Istio 1.22 Upgrade Notes

Important changes to consider when upgrading to Istio 1.22.x.

May 13, 2024

When you upgrade from Istio 1.21.x to Istio 1.22.0, you need to consider the changes on this page. These notes detail the changes which purposefully break backwards compatibility with Istio 1.21.x. The notes also mention changes which preserve backwards compatibility while introducing new behavior. Changes are only included if the new behavior would be unexpected to a user of Istio 1.21.x.

Delta xDS on by default

In previous versions, Istio used the “State of the world” xDS protocol to configure Envoy. In this release, the “Delta” xDS protocol is enabled by default.

This should be an internal implementation detail, but because this controls the core configuration protocol in Istio, an upgrade notice is present in an abundance of caution.

The expected impacts of this change is improved performance of configuration distribution. This may result in reduced CPU and memory utilization in Istiod and proxies, as well as less network traffic between the two. Note that while this release changes the protocol to be incremental, Istio does not yet send perfect minimal incremental updates. However, there are already optimizations in place for a variety of critical code paths, and this change enables us to continue optimizations.

If you experience unexpected impacts of this change, please set the ISTIO_DELTA_XDS=false environment variable in proxies and file a GitHub issue.

Default tracing to zipkin.istio-system.svc removed

In previous versions of Istio, tracing was automatically configured to send traces to zipkin.istio-system.svc. This default setting has been removed; users will need to explicitly configure where to send traces moving forward.

istioctl x precheck --from-version=1.21 can automatically detect if you may be impacted by this change.

If you previously had tracing enabled implicitly, you can enable it by doing one of:

Default value of the feature flag ENHANCED_RESOURCE_SCOPING to true

ENHANCED_RESOURCE_SCOPING is enabled by default.

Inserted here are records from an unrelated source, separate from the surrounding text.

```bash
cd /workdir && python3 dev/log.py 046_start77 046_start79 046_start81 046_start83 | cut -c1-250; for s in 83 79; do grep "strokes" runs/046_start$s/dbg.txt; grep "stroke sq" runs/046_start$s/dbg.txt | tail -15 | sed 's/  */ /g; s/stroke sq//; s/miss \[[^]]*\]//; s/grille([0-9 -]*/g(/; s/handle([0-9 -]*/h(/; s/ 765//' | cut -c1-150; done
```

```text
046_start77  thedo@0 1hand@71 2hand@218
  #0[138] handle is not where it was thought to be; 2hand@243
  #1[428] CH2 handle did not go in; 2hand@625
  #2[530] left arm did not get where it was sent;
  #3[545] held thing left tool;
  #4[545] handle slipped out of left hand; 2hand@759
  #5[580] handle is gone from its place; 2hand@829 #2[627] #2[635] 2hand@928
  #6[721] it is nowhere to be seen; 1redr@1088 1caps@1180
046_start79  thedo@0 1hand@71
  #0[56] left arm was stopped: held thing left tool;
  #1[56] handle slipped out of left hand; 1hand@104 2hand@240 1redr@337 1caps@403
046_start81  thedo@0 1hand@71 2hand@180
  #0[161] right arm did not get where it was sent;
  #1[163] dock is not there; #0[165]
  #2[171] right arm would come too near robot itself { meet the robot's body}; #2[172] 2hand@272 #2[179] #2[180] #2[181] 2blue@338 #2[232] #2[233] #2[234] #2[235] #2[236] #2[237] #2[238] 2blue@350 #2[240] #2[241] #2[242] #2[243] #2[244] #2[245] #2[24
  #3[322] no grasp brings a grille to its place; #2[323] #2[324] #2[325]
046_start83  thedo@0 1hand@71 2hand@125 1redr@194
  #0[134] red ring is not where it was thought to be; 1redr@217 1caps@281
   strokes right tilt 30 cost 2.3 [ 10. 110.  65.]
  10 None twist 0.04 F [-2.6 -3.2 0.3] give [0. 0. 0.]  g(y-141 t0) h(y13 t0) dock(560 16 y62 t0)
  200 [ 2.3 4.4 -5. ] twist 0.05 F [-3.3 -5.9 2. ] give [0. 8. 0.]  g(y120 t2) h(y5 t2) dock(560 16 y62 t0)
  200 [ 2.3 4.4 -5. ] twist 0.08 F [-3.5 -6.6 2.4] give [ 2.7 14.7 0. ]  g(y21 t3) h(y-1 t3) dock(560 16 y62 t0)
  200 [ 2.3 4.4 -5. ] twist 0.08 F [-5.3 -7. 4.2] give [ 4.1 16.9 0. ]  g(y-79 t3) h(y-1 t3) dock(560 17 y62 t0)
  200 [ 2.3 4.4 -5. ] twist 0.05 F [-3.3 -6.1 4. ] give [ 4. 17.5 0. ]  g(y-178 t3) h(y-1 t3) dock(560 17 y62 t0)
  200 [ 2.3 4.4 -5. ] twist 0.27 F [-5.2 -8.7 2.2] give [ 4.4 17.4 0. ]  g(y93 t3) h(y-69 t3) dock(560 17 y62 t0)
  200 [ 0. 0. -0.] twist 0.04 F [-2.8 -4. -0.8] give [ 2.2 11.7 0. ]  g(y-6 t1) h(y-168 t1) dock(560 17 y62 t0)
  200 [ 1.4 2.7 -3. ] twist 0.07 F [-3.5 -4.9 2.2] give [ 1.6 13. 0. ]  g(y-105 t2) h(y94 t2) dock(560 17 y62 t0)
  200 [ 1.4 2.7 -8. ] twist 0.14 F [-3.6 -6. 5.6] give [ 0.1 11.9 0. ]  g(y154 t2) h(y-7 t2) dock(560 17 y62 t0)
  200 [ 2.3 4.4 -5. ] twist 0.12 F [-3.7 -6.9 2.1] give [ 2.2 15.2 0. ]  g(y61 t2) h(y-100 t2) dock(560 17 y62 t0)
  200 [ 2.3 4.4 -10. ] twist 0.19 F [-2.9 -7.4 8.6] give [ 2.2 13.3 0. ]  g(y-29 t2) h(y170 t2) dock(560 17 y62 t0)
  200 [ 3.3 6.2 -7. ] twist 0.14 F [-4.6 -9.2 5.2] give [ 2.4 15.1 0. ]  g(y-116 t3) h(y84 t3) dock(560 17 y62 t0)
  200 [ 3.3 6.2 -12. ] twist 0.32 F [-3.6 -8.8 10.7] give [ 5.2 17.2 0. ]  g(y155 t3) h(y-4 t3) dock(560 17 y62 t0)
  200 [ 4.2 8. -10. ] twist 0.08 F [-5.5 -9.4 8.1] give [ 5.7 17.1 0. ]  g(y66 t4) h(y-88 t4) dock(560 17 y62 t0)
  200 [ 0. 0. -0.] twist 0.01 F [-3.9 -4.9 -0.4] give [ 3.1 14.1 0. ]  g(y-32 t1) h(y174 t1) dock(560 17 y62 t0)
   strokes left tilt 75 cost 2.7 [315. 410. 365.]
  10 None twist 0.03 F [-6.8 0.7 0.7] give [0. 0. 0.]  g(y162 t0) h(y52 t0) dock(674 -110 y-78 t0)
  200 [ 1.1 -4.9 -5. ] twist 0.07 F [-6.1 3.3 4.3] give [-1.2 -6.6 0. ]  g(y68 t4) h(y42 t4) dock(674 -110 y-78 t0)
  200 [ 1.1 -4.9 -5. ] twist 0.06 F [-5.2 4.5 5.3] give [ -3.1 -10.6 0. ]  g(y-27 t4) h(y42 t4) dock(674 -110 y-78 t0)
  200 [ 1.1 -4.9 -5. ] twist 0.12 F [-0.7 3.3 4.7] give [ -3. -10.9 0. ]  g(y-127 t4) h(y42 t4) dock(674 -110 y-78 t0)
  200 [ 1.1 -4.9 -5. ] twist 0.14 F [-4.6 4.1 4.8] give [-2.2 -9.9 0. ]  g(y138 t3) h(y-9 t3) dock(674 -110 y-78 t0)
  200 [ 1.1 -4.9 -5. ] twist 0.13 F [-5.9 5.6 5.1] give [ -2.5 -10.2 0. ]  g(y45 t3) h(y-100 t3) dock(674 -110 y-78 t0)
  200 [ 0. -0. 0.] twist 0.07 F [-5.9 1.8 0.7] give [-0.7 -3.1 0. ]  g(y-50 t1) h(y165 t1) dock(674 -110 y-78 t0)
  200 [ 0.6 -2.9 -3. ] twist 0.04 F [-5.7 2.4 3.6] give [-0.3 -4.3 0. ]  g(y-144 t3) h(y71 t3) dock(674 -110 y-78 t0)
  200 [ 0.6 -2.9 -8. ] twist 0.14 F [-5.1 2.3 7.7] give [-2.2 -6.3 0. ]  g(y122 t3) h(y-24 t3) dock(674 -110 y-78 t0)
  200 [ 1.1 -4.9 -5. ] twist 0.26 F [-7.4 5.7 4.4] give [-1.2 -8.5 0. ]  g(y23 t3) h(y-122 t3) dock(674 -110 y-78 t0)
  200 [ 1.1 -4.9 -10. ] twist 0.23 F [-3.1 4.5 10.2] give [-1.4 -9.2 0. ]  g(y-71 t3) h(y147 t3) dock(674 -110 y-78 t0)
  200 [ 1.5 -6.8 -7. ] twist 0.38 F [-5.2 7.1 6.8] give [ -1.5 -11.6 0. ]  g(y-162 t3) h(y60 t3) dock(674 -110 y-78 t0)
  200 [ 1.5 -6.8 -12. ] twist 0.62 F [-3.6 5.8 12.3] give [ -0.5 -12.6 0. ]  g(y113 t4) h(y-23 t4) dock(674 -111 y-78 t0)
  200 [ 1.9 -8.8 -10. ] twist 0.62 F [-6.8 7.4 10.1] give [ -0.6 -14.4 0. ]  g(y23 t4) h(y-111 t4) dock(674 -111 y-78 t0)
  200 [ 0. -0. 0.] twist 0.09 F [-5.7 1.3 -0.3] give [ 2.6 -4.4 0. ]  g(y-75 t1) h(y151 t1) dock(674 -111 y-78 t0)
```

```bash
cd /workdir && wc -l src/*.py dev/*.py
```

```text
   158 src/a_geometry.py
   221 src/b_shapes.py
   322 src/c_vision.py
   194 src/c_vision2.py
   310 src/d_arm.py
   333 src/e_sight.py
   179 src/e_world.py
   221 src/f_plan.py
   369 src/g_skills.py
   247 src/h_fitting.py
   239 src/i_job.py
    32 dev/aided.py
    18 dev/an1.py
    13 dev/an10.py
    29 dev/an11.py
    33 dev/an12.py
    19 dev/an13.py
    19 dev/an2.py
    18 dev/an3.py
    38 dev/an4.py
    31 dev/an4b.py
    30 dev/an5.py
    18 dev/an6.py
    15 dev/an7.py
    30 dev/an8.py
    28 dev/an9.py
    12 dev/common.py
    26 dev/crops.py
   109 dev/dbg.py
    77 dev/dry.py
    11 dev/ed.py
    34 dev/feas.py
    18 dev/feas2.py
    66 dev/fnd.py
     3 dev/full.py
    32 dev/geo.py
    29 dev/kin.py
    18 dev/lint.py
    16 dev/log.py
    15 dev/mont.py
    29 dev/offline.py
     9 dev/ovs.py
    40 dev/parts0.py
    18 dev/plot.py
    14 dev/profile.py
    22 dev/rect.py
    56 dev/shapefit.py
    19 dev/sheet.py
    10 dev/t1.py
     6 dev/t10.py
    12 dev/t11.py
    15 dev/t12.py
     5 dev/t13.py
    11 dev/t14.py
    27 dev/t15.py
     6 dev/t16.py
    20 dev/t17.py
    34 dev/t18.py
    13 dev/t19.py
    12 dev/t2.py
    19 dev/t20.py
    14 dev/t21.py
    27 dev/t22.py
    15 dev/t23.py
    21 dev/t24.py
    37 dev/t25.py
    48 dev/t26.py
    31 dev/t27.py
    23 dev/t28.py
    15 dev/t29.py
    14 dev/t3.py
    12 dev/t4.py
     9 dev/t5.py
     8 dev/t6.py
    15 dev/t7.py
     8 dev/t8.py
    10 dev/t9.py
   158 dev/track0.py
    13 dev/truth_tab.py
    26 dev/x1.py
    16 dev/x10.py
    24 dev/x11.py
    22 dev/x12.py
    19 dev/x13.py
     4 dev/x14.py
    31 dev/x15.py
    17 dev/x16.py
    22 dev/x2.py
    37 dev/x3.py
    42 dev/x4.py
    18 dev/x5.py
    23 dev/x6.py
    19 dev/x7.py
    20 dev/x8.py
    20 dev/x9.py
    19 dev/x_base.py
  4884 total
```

This means that the pilot will processes only the Istio Custom Resource configurations that are in scope of what is specified from meshConfig.discoverySelectors. Root-ca certificate distribution is also affected.

If this is not desired, use the new compatibilityVersion feature to fallback to old behavior.

ServiceEntry with resolution: NONE now respects targetPort

ServiceEntry with resolution: NONE previously ignored any targetPort specifier. In this release, the targetPort is now respected. If undesired set --compatibilityVersion=1.21 to revert to the old behavior, or remove the targetPort specification.

New ambient mode waypoint attachment method

Waypoints in Istio’s ambient mode no longer use the original service account or namespace attachment semantics. If you were using a namespace-scope waypoint previously migration should be fairly straight forward. Label your namespace with the appropriate waypoint and it should function in a similar way. Please check the doc. If you were using service account attachment there will be more to understand.

Under the old waypoint logic all types of traffic, both addressed to a service as well as addressed to a workload, were treated similarly because there wasn’t a good way to properly associate a waypoint to a service. With the new attachment this limitation has been resolved. This includes adding a distinction between service addressed and workload addressed traffic. Annotating a service, or service-like kind, will redirect traffic which is service addressed to your waypoint. Likewise annotating a workload will redirect workload addressed traffic. It is therefore important to understand how consumers address your providers and select a waypoint attachment method which corresponds to this method of access.